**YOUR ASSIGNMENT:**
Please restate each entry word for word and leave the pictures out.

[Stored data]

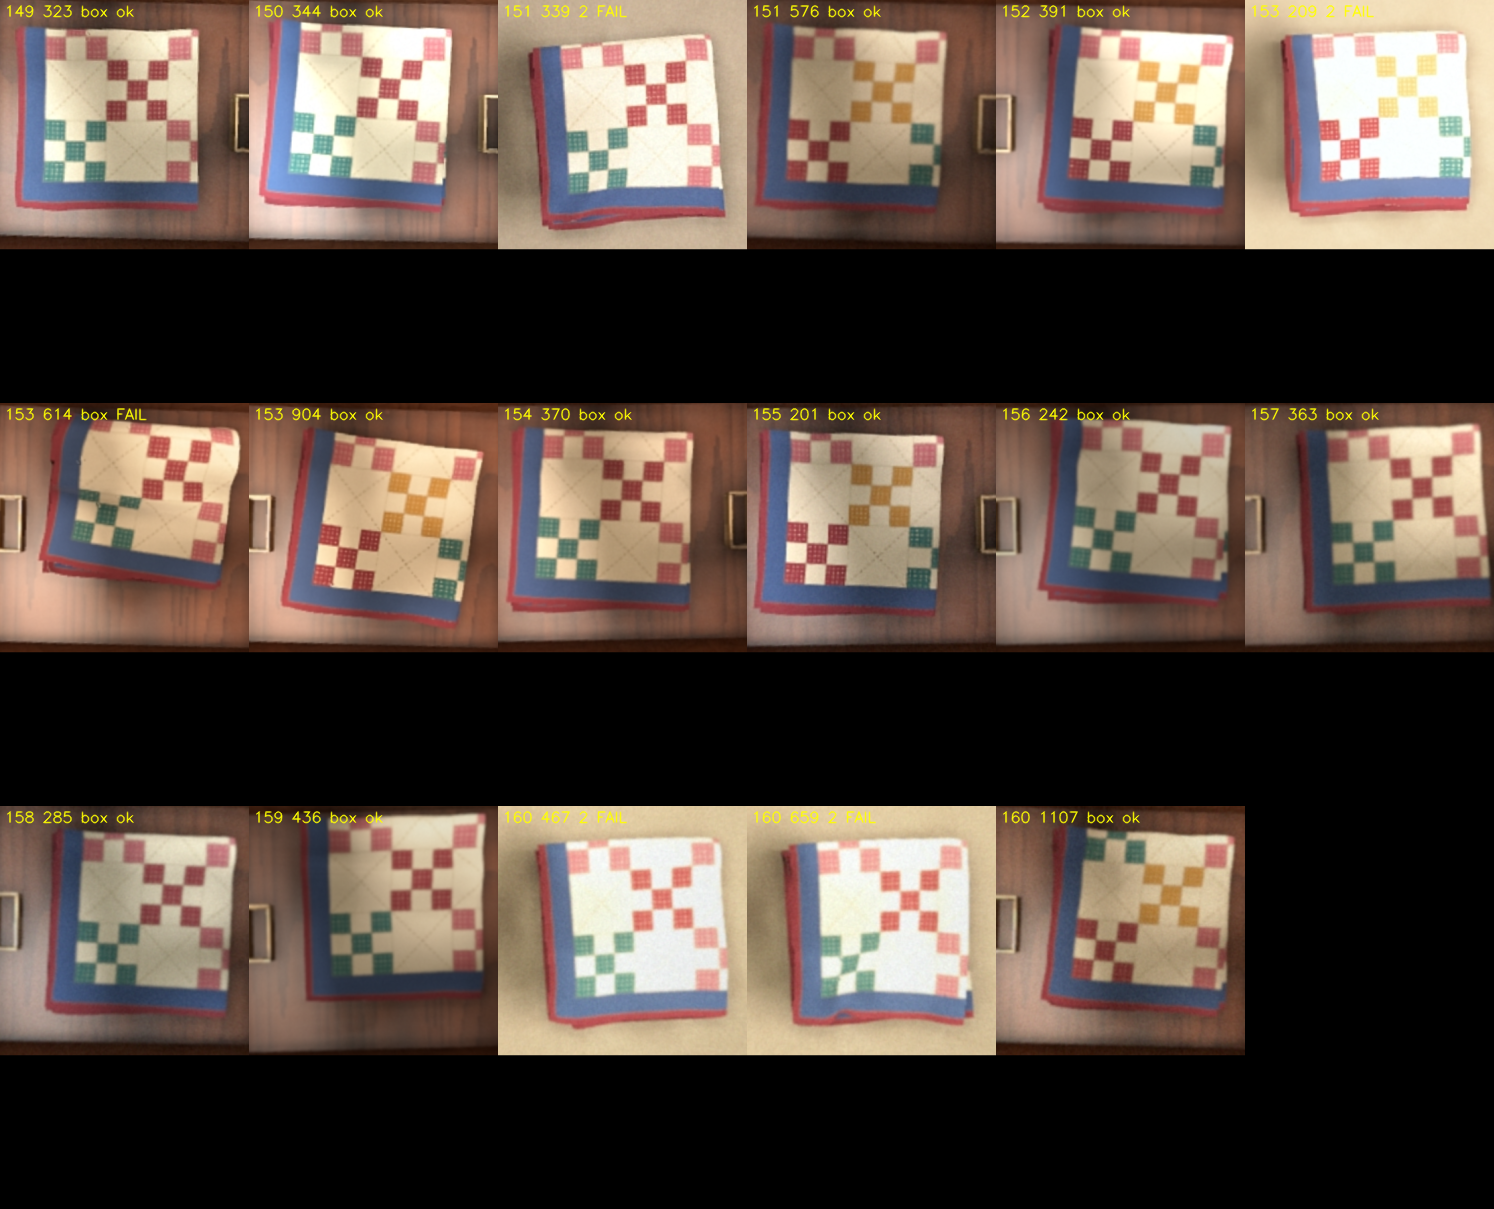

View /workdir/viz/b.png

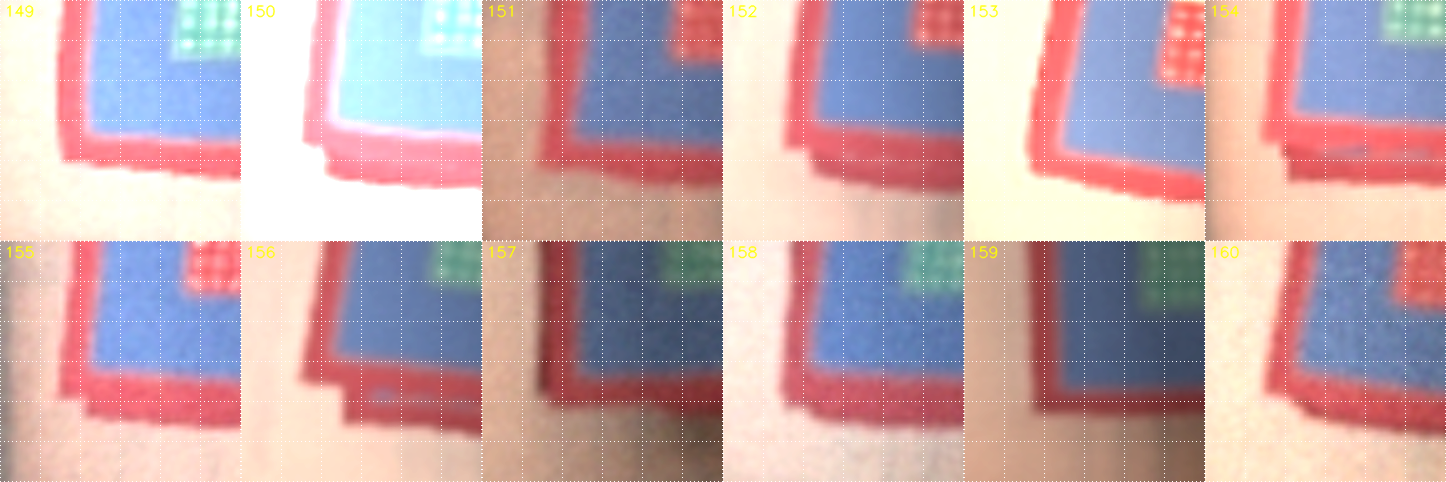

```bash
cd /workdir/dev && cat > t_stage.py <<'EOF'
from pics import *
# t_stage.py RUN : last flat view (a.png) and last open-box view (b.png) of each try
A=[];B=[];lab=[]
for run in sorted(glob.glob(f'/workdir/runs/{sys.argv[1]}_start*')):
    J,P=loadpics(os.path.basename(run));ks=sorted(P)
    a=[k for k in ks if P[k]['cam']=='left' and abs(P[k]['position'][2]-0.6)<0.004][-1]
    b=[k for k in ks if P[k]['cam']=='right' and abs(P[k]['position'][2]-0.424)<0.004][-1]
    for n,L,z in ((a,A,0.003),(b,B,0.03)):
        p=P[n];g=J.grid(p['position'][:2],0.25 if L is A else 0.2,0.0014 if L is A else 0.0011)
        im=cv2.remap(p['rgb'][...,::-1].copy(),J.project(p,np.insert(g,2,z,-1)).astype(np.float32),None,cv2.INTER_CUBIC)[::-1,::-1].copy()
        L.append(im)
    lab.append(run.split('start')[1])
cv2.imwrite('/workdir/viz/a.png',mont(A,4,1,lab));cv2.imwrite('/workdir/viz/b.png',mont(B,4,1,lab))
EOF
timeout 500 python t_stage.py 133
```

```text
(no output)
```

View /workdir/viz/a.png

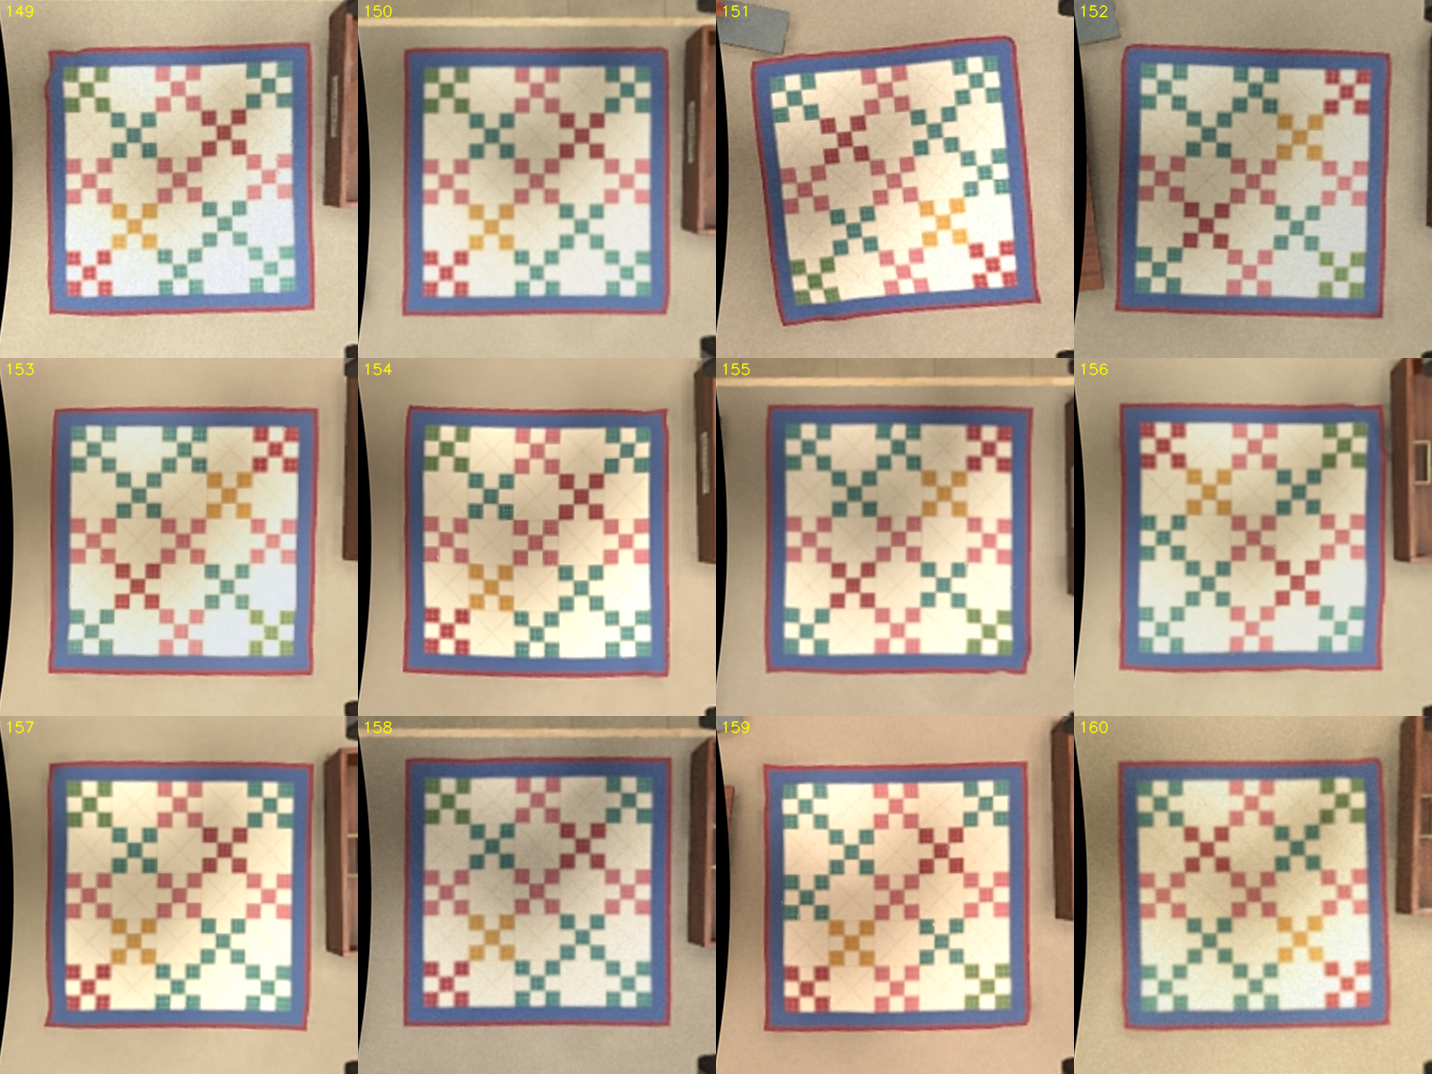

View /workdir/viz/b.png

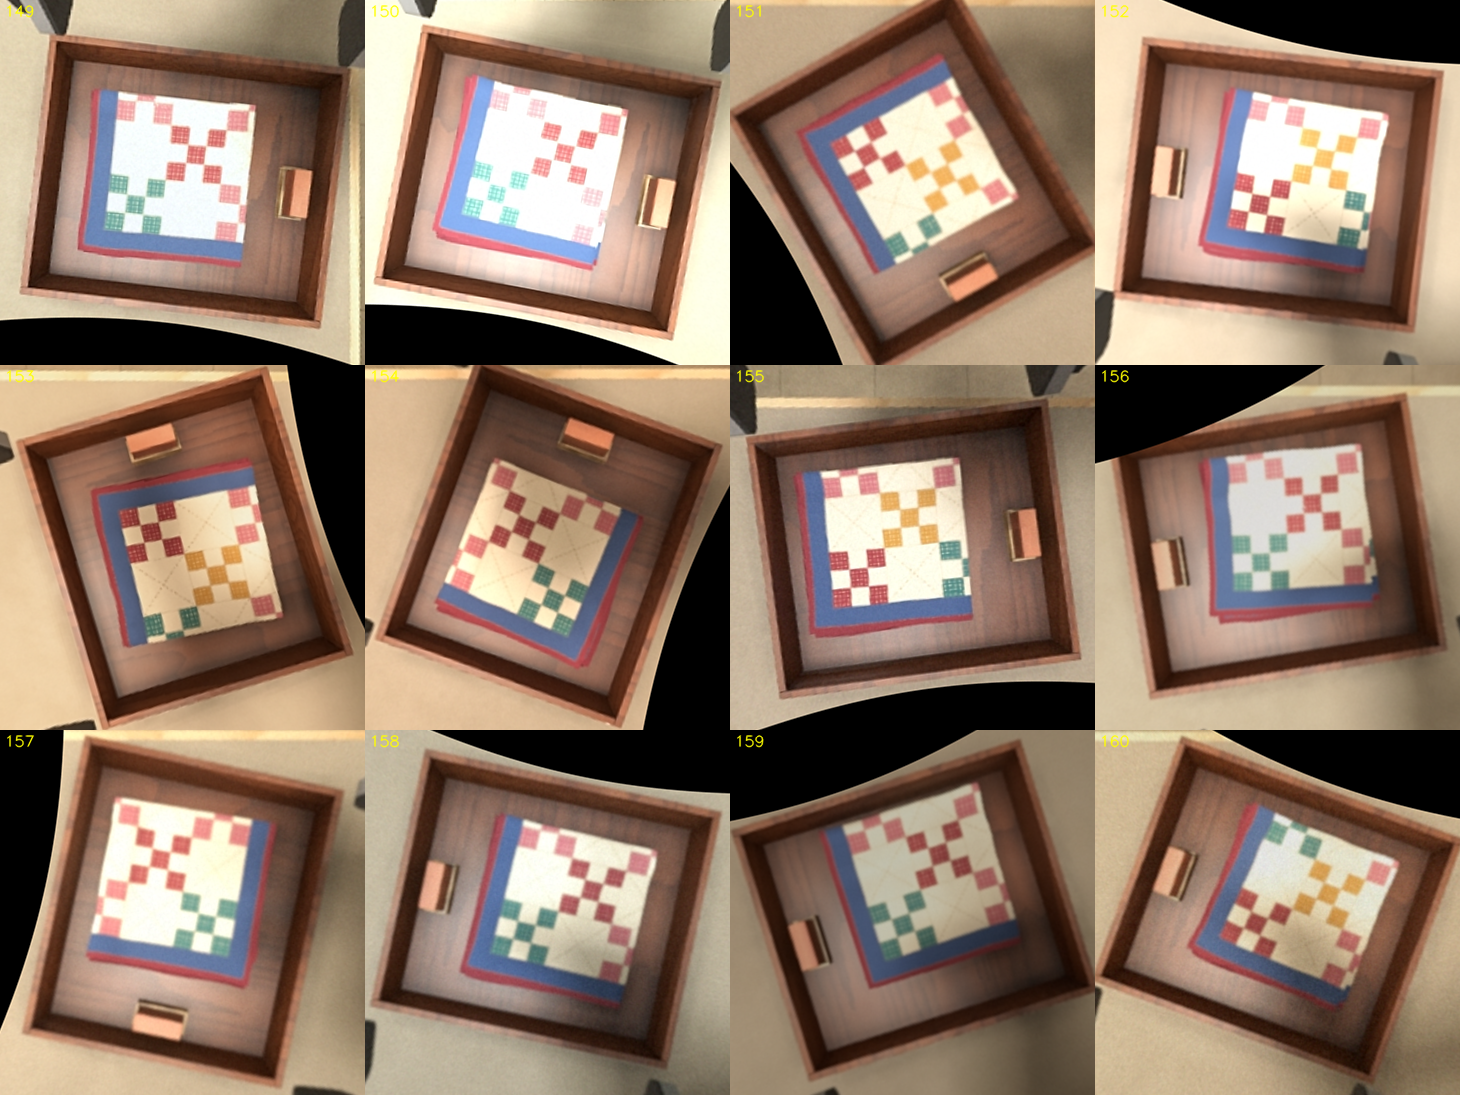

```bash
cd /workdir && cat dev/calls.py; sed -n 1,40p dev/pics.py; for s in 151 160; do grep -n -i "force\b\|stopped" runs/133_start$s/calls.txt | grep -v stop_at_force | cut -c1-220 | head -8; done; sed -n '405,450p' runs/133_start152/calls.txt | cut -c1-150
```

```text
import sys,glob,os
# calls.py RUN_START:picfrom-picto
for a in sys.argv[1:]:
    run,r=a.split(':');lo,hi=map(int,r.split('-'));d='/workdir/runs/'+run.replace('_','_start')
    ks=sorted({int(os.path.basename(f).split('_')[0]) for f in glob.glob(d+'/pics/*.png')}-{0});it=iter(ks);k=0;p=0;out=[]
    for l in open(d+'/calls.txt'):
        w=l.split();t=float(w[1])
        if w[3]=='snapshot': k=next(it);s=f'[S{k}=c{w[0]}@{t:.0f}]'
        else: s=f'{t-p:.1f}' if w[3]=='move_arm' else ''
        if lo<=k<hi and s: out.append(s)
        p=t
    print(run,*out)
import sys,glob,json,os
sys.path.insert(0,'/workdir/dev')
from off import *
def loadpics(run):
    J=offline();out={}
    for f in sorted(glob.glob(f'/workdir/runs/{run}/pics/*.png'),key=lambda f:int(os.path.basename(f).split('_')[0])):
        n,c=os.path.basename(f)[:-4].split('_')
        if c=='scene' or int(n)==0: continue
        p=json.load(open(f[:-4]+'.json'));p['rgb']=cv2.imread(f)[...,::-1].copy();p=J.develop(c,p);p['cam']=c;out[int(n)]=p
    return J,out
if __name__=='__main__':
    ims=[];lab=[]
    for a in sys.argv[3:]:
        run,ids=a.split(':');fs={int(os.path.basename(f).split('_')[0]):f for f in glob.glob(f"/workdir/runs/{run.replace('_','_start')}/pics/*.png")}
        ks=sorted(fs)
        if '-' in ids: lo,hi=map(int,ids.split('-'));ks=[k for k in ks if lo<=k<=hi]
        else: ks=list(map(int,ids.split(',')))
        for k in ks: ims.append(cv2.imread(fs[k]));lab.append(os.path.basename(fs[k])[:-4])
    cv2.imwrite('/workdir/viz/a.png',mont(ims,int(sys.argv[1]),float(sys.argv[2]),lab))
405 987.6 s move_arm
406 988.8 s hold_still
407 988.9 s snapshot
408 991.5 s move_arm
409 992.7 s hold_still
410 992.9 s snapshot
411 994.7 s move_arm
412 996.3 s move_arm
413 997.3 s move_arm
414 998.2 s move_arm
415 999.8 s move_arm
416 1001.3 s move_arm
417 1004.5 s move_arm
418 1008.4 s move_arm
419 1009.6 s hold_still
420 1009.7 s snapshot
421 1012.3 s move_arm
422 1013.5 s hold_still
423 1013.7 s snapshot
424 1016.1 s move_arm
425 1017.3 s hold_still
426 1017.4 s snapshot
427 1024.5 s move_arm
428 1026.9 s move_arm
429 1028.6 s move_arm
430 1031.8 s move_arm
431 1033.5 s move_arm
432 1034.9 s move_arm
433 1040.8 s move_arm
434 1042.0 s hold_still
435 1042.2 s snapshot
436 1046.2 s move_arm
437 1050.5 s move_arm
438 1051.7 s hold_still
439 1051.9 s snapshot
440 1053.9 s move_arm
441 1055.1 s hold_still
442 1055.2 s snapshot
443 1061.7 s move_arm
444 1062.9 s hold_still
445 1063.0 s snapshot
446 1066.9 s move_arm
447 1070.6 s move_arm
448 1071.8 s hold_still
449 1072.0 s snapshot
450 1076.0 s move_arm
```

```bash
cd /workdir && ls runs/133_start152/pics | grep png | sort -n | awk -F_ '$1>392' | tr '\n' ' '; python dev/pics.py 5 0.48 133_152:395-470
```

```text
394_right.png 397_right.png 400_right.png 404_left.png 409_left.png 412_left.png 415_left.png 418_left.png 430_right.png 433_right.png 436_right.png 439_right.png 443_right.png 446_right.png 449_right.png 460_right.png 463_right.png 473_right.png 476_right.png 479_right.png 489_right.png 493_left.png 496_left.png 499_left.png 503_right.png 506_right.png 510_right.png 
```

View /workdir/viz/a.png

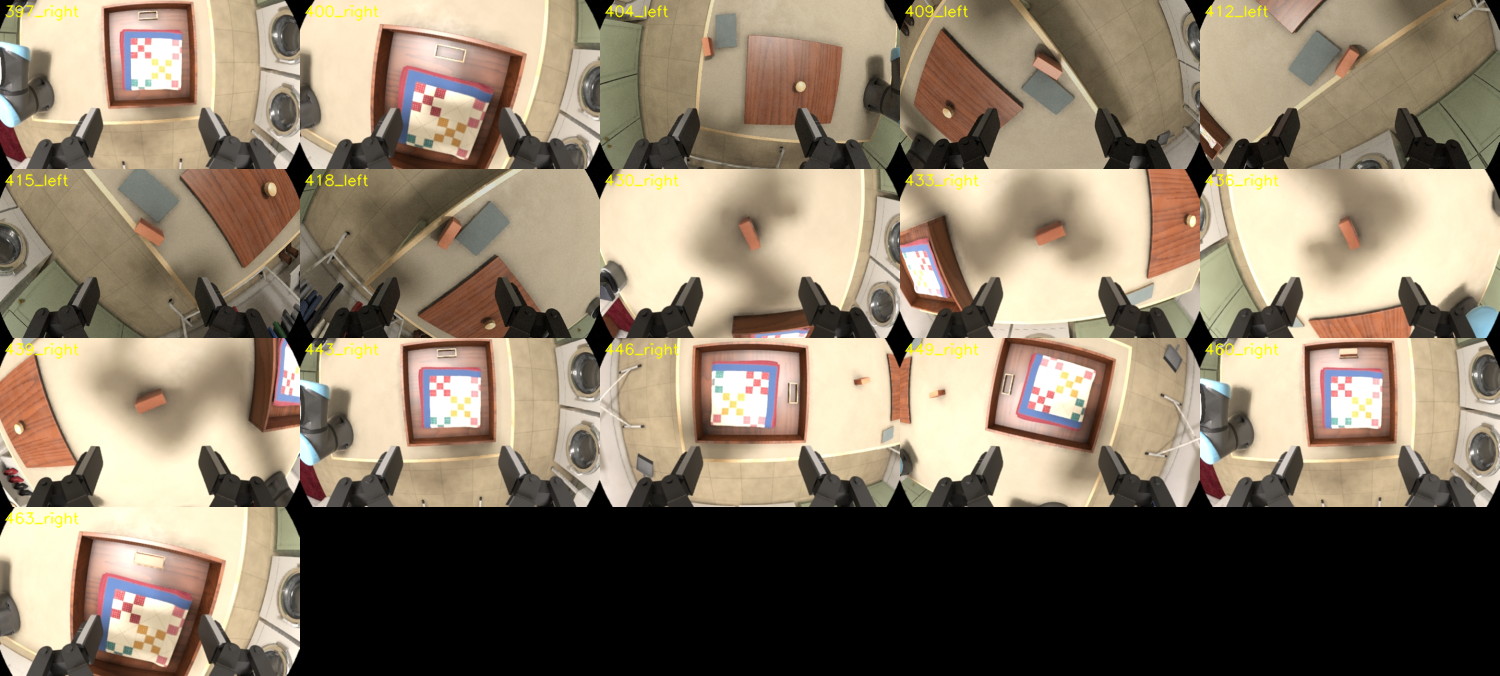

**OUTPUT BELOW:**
View /workdir/viz/b.png


```bash
cd /workdir/dev && cat > t_stage.py <<'EOF'
from pics import *
# t_stage.py RUN : last flat view (a.png) and last open-box view (b.png) of each try
A=[];B=[];lab=[]
for run in sorted(glob.glob(f'/workdir/runs/{sys.argv[1]}_start*')):
    J,P=loadpics(os.path.basename(run));ks=sorted(P)
    a=[k for k in ks if P[k]['cam']=='left' and abs(P[k]['position'][2]-0.6)<0.004][-1]
    b=[k for k in ks if P[k]['cam']=='right' and abs(P[k]['position'][2]-0.424)<0.004][-1]
    for n,L,z in ((a,A,0.003),(b,B,0.03)):
        p=P[n];g=J.grid(p['position'][:2],0.25 if L is A else 0.2,0.0014 if L is A else 0.0011)
        im=cv2.remap(p['rgb'][...,::-1].copy(),J.project(p,np.insert(g,2,z,-1)).astype(np.float32),None,cv2.INTER_CUBIC)[::-1,::-1].copy()
        L.append(im)
    lab.append(run.split('start')[1])
cv2.imwrite('/workdir/viz/a.png',mont(A,4,1,lab));cv2.imwrite('/workdir/viz/b.png',mont(B,4,1,lab))
EOF
timeout 500 python t_stage.py 133
```

```text
(no output)
```

View /workdir/viz/a.png


View /workdir/viz/b.png


```bash
cd /workdir && cat dev/calls.py; sed -n 1,40p dev/pics.py; for s in 151 160; do grep -n -i "force\b\|stopped" runs/133_start$s/calls.txt | grep -v stop_at_force | cut -c1-220 | head -8; done; sed -n '405,450p' runs/133_start152/calls.txt | cut -c1-150
```

```text
import sys,glob,os
# calls.py RUN_START:picfrom-picto
for a in sys.argv[1:]:
    run,r=a.split(':');lo,hi=map(int,r.split('-'));d='/workdir/runs/'+run.replace('_','_start')
    ks=sorted({int(os.path.basename(f).split('_')[0]) for f in glob.glob(d+'/pics/*.png')}-{0});it=iter(ks);k=0;p=0;out=[]
    for l in open(d+'/calls.txt'):
        w=l.split();t=float(w[1])
        if w[3]=='snapshot': k=next(it);s=f'[S{k}=c{w[0]}@{t:.0f}]'
        else: s=f'{t-p:.1f}' if w[3]=='move_arm' else ''
        if lo<=k<hi and s: out.append(s)
        p=t
    print(run,*out)
import sys,glob,json,os
sys.path.insert(0,'/workdir/dev')
from off import *
def loadpics(run):
    J=offline();out={}
    for f in sorted(glob.glob(f'/workdir/runs/{run}/pics/*.png'),key=lambda f:int(os.path.basename(f).split('_')[0])):
        n,c=os.path.basename(f)[:-4].split('_')
        if c=='scene' or int(n)==0: continue
        p=json.load(open(f[:-4]+'.json'));p['rgb']=cv2.imread(f)[...,::-1].copy();p=J.develop(c,p);p['cam']=c;out[int(n)]=p
    return J,out
if __name__=='__main__':
    ims=[];lab=[]
    for a in sys.argv[3:]:
        run,ids=a.split(':');fs={int(os.path.basename(f).split('_')[0]):f for f in glob.glob(f"/workdir/runs/{run.replace('_','_start')}/pics/*.png")}
        ks=sorted(fs)
        if '-' in ids: lo,hi=map(int,ids.split('-'));ks=[k for k in ks if lo<=k<=hi]
        else: ks=list(map(int,ids.split(',')))
        for k in ks: ims.append(cv2.imread(fs[k]));lab.append(os.path.basename(fs[k])[:-4])
    cv2.imwrite('/workdir/viz/a.png',mont(ims,int(sys.argv[1]),float(sys.argv[2]),lab))
405 987.6 s move_arm
406 988.8 s hold_still
407 988.9 s snapshot
408 991.5 s move_arm
409 992.7 s hold_still
410 992.9 s snapshot
411 994.7 s move_arm
412 996.3 s move_arm
413 997.3 s move_arm
414 998.2 s move_arm
415 999.8 s move_arm
416 1001.3 s move_arm
417 1004.5 s move_arm
418 1008.4 s move_arm
419 1009.6 s hold_still
420 1009.7 s snapshot
421 1012.3 s move_arm
422 1013.5 s hold_still
423 1013.7 s snapshot
424 1016.1 s move_arm
425 1017.3 s hold_still
426 1017.4 s snapshot
427 1024.5 s move_arm
428 1026.9 s move_arm
429 1028.6 s move_arm
430 1031.8 s move_arm
431 1033.5 s move_arm
432 1034.9 s move_arm
433 1040.8 s move_arm
434 1042.0 s hold_still
435 1042.2 s snapshot
436 1046.2 s move_arm
437 1050.5 s move_arm
438 1051.7 s hold_still
439 1051.9 s snapshot
440 1053.9 s move_arm
441 1055.1 s hold_still
442 1055.2 s snapshot
443 1061.7 s move_arm
444 1062.9 s hold_still
445 1063.0 s snapshot
446 1066.9 s move_arm
447 1070.6 s move_arm
448 1071.8 s hold_still
449 1072.0 s snapshot
450 1076.0 s move_arm
```

```bash
cd /workdir && ls runs/133_start152/pics | grep png | sort -n | awk -F_ '$1>392' | tr '\n' ' '; python dev/pics.py 5 0.48 133_152:395-470
```

```text
394_right.png 397_right.png 400_right.png 404_left.png 409_left.png 412_left.png 415_left.png 418_left.png 430_right.png 433_right.png 436_right.png 439_right.png 443_right.png 446_right.png 449_right.png 460_right.png 463_right.png 473_right.png 476_right.png 479_right.png 489_right.png 493_left.png 496_left.png 499_left.png 503_right.png 506_right.png 510_right.png 
```

View /workdir/viz/a.png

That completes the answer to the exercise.